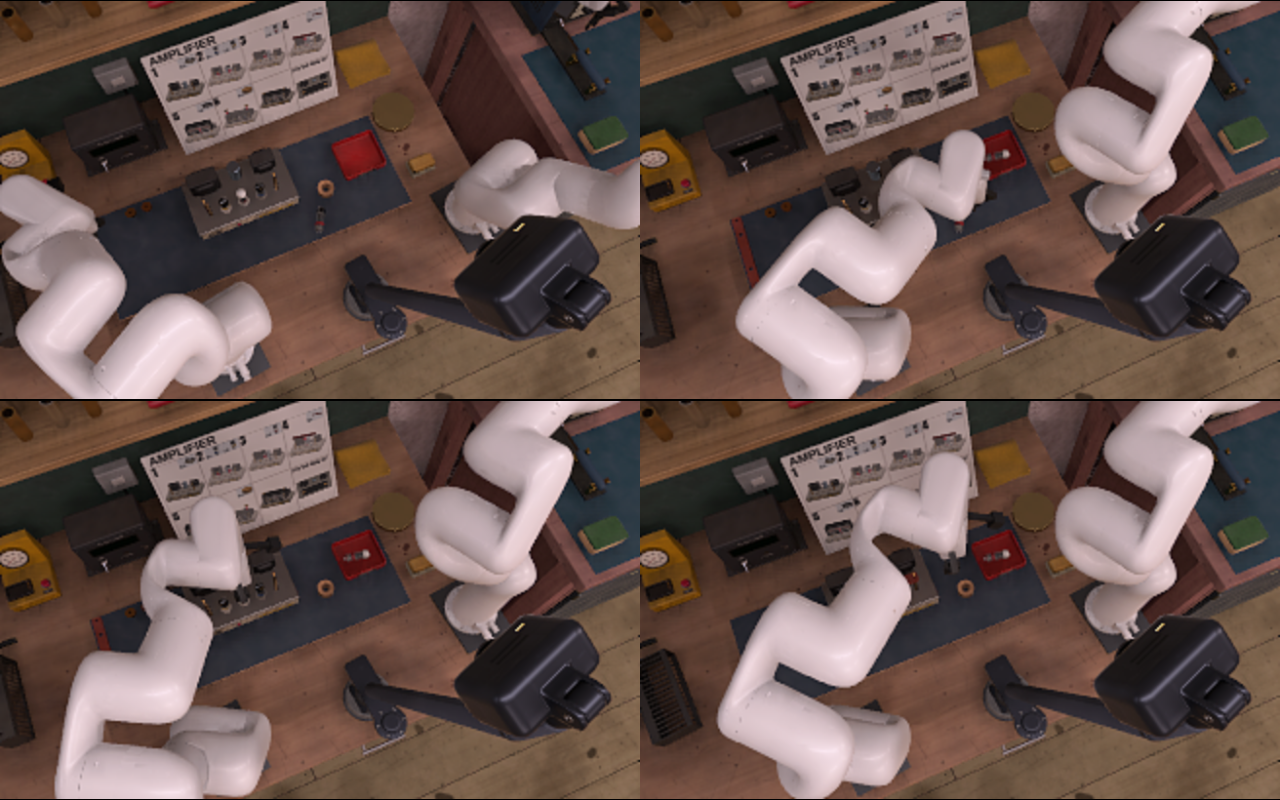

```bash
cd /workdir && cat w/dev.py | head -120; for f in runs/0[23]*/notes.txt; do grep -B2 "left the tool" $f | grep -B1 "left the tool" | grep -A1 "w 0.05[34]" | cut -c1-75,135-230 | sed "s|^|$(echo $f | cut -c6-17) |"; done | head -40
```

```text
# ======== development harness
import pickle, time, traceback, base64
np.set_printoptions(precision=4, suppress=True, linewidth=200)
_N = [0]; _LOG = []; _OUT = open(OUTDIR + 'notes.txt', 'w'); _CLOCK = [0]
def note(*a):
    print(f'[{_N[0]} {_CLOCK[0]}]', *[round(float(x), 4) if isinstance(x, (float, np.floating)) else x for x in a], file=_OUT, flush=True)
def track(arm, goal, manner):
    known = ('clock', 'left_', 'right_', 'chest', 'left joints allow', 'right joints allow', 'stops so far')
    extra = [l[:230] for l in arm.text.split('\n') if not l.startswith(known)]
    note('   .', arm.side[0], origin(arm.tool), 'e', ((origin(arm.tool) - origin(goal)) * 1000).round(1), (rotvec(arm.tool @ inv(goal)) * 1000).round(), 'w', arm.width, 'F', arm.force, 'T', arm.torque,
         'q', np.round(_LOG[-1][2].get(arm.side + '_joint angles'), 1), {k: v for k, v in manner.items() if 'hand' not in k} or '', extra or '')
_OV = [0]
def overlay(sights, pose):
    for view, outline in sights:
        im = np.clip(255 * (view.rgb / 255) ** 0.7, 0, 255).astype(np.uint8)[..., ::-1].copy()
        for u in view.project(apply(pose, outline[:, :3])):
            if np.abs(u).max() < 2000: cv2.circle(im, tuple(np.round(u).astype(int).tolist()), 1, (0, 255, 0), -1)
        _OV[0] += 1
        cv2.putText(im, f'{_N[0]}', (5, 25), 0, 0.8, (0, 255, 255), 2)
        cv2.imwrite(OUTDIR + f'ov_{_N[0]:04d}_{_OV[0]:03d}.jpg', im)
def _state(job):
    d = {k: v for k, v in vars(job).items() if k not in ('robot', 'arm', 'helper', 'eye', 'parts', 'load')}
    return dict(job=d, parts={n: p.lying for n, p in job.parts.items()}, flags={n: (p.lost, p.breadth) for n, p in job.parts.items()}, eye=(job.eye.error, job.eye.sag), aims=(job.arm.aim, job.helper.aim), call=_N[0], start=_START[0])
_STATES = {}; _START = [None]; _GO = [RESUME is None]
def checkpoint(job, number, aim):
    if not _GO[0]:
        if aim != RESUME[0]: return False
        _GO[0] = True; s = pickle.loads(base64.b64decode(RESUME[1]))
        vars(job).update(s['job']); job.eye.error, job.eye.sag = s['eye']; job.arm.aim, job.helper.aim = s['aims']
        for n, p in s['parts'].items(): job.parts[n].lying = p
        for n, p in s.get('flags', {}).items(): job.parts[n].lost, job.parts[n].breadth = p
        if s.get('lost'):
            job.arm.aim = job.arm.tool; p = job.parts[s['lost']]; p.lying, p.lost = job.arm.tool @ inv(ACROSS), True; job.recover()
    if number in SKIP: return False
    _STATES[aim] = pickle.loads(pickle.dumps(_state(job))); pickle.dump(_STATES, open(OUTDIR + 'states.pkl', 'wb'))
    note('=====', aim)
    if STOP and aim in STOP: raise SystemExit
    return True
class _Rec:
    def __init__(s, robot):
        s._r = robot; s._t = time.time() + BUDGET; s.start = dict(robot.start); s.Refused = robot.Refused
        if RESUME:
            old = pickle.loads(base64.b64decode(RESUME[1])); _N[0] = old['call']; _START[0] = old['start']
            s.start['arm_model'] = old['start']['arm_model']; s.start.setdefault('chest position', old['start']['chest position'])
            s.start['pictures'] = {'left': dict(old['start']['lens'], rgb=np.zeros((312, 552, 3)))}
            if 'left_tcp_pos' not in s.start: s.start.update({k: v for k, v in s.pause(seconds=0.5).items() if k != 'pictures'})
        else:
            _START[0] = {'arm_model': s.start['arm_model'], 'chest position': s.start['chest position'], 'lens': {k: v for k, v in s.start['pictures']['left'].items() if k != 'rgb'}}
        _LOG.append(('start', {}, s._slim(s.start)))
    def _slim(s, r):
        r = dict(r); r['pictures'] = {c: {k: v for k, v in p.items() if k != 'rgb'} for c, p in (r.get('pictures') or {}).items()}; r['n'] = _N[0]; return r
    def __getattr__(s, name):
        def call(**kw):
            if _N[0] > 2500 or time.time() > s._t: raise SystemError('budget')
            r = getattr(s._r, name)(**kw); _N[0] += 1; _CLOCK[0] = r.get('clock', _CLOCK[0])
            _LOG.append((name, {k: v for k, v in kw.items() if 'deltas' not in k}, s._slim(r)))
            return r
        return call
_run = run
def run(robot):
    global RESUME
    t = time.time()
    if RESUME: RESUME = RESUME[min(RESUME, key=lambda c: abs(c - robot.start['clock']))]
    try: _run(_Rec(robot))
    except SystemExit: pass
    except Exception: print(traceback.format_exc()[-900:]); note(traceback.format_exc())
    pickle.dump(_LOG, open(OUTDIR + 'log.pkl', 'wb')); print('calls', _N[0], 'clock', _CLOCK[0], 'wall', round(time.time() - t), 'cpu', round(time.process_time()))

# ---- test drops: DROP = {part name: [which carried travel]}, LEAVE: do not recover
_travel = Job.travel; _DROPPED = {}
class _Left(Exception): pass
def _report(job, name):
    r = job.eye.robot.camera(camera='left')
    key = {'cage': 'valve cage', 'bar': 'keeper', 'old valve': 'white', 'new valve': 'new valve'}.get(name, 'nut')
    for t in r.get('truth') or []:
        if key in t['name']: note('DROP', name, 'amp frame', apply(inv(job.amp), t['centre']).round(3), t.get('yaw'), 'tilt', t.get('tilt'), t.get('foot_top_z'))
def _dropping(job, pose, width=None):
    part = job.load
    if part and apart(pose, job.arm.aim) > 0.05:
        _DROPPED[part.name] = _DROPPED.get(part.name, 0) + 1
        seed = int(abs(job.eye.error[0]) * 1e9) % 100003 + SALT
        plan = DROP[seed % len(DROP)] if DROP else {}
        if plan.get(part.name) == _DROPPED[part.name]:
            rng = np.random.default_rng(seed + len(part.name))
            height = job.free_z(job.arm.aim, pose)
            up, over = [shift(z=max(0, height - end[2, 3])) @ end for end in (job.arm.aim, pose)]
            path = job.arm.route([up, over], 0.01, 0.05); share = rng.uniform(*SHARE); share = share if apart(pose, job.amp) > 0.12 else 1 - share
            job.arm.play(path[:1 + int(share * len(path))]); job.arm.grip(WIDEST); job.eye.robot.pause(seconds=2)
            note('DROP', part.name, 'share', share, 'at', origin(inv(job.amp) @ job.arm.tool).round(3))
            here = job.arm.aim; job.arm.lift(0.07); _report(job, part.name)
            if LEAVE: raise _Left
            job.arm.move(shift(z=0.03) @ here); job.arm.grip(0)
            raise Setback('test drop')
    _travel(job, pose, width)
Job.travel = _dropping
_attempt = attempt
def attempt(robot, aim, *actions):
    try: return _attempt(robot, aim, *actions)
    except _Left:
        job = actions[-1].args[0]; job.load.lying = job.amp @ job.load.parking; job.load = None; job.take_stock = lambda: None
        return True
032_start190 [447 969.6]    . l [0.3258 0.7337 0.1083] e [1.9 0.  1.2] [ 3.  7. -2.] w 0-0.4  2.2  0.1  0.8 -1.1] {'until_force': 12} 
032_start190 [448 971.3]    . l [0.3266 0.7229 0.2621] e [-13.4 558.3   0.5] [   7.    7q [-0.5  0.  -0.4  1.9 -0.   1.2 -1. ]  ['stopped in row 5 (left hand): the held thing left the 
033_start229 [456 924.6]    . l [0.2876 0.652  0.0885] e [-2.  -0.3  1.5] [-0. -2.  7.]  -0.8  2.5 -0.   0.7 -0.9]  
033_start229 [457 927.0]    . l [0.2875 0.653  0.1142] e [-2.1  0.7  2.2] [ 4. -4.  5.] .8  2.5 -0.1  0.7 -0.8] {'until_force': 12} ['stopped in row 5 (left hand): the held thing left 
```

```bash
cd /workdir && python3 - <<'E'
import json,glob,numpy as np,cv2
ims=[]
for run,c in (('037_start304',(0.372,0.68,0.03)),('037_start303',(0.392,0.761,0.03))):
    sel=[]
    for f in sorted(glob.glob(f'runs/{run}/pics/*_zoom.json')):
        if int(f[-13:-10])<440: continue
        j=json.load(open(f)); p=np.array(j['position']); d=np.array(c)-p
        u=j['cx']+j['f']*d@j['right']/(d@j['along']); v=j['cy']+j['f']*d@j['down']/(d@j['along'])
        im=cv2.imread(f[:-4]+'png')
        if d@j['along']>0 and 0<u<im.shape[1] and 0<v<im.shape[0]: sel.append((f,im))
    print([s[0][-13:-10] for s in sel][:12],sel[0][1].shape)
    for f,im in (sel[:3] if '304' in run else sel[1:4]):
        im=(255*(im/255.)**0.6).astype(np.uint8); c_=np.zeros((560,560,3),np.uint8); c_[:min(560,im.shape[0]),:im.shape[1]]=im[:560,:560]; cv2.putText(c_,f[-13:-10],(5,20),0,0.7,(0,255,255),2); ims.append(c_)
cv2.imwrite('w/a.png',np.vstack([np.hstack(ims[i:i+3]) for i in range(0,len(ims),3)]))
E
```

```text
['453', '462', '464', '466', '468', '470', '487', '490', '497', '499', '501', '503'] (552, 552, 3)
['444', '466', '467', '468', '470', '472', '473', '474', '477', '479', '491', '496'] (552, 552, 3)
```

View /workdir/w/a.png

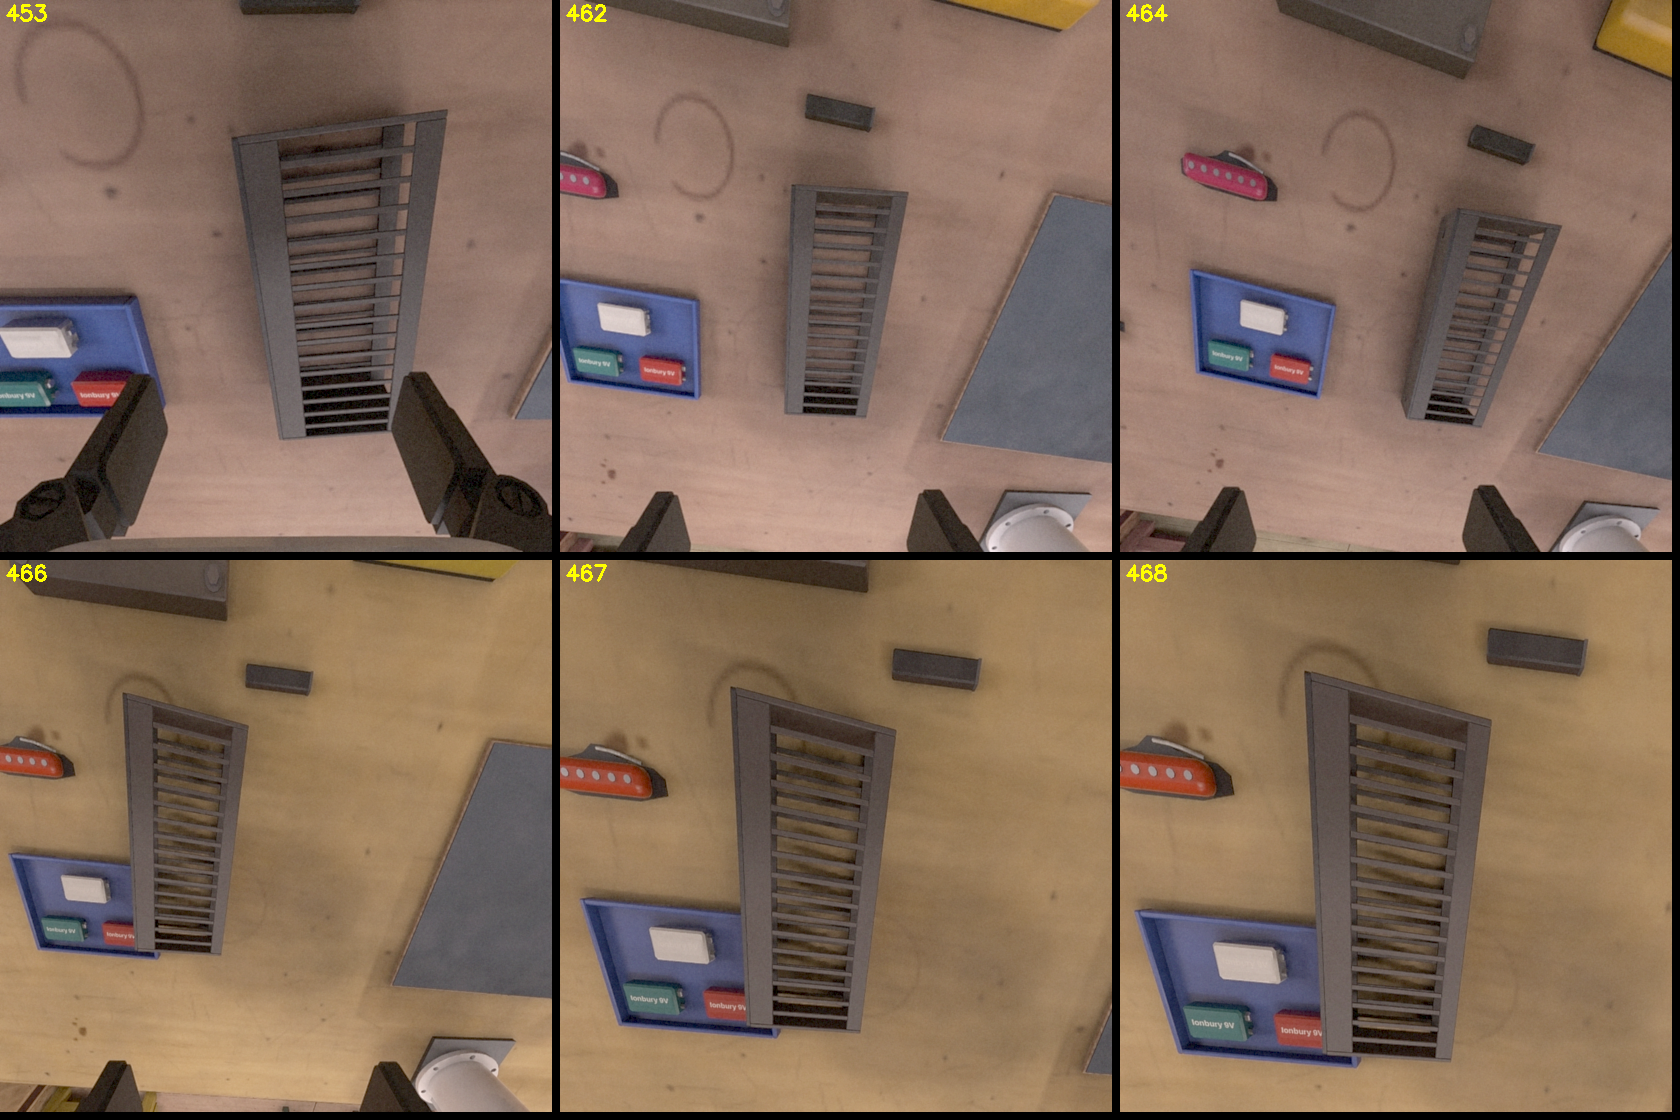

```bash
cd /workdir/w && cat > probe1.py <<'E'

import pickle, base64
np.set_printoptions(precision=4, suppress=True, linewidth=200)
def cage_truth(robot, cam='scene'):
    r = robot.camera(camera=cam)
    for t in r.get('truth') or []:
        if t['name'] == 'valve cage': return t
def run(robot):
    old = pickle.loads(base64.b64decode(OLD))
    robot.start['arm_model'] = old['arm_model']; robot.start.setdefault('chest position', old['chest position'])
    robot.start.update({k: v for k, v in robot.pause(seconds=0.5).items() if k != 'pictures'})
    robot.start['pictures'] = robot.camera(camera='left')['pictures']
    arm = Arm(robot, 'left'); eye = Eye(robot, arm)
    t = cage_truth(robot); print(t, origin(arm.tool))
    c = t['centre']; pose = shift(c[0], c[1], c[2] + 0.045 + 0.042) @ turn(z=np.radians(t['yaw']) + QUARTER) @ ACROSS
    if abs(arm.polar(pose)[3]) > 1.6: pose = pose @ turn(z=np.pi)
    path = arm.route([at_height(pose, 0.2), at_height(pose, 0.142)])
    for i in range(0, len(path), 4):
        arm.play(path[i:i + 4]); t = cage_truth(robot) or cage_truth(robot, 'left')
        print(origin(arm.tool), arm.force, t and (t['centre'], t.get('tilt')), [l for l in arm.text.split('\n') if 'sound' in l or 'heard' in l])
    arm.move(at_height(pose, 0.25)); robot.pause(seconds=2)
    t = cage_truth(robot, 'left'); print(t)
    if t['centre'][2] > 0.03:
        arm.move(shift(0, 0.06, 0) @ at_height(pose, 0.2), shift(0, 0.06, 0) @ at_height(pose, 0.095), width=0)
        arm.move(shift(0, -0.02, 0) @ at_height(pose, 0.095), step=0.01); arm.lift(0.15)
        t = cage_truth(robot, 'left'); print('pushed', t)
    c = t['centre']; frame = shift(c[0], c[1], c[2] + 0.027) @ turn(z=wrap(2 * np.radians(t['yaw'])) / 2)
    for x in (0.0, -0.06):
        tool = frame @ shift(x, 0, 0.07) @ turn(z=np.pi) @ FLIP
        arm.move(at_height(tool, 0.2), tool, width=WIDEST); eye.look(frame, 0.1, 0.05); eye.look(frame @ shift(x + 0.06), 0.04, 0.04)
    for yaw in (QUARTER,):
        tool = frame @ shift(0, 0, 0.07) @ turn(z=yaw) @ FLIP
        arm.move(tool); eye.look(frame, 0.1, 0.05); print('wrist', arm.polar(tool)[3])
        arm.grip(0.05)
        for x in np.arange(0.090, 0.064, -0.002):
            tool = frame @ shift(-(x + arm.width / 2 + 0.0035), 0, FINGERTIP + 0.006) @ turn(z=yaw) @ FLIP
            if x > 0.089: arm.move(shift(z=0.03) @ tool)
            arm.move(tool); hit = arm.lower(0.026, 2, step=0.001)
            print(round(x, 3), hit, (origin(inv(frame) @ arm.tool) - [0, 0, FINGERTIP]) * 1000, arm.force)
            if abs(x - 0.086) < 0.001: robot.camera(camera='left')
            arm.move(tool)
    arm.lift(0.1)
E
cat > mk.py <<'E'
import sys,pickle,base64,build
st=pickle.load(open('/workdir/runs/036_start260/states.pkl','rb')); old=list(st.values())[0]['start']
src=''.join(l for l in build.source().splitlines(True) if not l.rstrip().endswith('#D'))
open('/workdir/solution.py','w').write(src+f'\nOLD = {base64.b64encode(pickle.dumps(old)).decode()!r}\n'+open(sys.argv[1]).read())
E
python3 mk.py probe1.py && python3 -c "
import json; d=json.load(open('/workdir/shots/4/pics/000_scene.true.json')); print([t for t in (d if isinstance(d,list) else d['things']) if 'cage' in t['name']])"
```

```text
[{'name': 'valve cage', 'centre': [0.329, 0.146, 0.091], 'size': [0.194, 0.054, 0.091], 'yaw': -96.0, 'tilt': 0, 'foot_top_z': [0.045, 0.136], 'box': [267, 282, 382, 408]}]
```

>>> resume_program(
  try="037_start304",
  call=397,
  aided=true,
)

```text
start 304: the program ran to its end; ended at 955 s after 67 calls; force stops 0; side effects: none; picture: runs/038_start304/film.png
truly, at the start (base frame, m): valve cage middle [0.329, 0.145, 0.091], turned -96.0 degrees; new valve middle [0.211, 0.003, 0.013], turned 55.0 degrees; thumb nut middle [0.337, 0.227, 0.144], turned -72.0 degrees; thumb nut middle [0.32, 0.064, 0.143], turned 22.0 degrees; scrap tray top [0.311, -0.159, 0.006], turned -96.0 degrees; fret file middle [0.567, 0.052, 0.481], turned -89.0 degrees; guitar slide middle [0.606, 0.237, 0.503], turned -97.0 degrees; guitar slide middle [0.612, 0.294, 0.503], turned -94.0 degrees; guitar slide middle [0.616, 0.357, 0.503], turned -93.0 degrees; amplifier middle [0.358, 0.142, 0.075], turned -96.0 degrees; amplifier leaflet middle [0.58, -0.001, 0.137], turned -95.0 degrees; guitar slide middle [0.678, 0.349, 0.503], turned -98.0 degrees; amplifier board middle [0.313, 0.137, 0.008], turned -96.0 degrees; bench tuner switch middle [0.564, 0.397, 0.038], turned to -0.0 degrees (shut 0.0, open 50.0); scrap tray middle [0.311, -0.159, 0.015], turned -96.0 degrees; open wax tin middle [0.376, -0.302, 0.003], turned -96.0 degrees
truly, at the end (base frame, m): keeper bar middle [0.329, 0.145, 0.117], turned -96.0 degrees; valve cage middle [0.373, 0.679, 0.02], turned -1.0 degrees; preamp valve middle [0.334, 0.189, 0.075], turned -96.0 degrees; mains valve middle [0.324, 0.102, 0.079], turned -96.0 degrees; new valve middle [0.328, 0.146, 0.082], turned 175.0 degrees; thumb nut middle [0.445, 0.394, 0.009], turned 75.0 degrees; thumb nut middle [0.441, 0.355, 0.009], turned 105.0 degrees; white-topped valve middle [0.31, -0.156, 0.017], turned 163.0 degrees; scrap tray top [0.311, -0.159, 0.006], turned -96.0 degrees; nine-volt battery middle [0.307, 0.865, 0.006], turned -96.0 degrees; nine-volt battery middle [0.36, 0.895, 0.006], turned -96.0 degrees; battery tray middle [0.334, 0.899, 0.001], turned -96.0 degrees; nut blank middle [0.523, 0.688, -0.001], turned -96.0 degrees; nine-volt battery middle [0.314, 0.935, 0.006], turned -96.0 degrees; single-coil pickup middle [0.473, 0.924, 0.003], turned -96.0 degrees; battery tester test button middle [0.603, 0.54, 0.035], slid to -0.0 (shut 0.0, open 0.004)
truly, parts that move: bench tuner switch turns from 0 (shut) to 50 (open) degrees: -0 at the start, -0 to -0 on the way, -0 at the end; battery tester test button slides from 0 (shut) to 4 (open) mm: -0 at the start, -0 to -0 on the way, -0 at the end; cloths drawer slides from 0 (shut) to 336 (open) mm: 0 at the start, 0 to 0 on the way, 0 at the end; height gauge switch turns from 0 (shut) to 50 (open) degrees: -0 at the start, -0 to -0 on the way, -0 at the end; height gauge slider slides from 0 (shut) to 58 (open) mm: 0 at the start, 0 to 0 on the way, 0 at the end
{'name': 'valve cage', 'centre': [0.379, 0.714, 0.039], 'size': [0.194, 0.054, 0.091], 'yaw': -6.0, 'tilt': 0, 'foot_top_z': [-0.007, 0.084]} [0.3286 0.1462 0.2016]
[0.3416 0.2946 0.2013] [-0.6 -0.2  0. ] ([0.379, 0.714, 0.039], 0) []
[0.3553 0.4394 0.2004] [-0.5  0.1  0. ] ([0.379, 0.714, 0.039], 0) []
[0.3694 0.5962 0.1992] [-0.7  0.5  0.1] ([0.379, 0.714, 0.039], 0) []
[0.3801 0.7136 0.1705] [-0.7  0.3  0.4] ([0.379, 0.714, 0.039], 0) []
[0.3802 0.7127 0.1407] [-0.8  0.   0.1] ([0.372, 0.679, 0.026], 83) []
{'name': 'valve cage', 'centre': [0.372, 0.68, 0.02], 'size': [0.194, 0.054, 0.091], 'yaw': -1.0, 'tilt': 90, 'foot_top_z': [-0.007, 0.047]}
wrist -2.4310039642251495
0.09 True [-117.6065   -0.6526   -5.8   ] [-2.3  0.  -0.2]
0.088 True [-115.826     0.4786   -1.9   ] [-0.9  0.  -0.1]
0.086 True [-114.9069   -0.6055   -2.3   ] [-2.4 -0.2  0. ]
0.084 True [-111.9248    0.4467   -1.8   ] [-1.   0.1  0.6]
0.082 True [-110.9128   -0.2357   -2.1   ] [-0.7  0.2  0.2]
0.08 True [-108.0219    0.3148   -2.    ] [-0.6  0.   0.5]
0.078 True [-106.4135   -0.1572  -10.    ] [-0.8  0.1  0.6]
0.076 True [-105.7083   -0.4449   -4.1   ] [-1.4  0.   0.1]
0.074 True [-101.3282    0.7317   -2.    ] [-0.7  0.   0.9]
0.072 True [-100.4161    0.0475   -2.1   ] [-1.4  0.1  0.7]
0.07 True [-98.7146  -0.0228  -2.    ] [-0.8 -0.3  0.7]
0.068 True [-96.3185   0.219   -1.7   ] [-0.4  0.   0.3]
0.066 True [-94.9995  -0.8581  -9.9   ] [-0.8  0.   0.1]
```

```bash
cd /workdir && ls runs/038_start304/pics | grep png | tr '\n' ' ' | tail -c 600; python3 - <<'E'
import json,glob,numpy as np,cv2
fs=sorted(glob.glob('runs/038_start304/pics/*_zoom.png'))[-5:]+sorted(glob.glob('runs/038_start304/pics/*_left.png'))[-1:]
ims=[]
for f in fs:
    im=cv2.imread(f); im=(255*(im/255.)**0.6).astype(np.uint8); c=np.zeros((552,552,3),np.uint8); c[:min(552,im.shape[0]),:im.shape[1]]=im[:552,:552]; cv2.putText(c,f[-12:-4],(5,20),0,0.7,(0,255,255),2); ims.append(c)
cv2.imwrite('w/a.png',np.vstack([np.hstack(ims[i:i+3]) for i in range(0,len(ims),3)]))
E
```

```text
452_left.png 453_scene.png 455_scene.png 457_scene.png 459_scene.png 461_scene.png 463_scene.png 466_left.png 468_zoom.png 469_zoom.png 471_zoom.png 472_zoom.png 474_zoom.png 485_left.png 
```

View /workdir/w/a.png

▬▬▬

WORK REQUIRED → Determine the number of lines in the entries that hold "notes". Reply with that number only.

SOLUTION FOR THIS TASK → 2